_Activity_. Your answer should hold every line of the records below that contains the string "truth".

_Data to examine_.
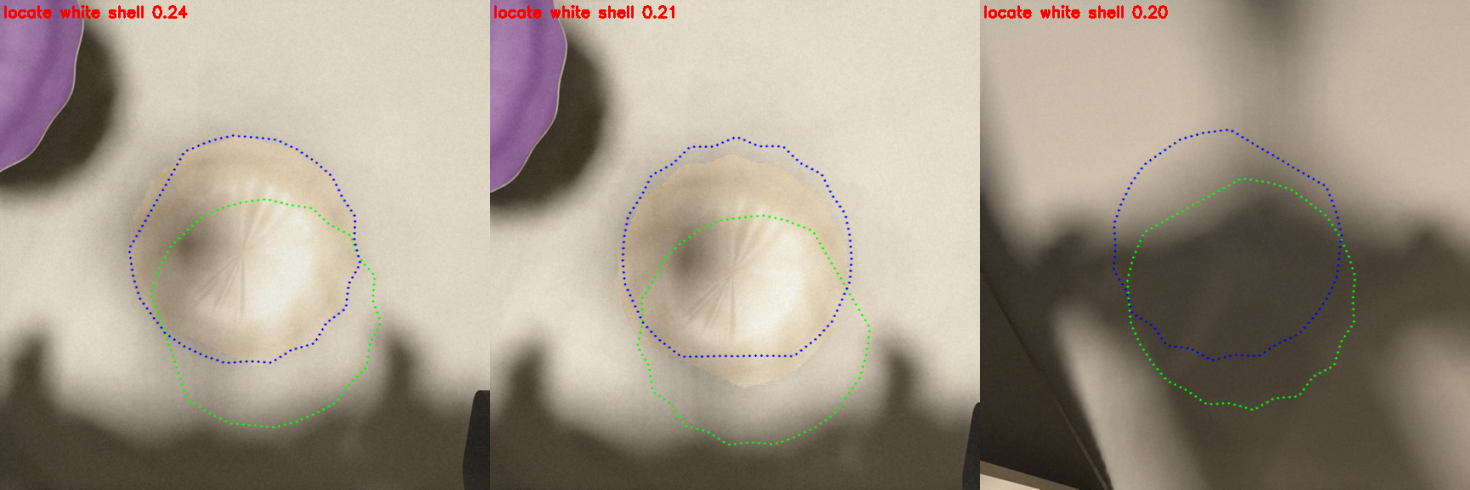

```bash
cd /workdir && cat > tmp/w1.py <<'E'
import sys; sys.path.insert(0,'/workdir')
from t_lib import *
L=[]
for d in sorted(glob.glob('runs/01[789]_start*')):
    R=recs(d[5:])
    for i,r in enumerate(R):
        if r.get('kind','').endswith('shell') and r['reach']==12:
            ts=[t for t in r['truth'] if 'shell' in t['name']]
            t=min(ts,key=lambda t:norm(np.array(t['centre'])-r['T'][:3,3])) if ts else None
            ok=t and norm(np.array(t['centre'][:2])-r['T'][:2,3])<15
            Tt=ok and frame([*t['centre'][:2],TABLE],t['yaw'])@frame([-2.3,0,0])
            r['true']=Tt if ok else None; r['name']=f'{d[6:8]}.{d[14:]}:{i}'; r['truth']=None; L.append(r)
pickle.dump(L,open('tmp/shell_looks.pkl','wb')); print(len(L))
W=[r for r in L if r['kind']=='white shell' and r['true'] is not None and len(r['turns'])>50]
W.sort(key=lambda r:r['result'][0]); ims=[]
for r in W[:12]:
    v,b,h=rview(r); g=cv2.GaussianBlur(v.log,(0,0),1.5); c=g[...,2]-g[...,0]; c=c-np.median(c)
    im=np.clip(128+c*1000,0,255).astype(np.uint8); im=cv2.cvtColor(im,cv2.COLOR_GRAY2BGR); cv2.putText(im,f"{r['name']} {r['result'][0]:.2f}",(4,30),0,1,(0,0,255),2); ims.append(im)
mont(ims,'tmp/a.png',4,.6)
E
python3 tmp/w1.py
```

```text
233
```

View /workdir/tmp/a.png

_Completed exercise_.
            ts=[t for t in r['truth'] if 'shell' in t['name']]
            r['true']=Tt if ok else None; r['name']=f'{d[6:8]}.{d[14:]}:{i}'; r['truth']=None; L.append(r)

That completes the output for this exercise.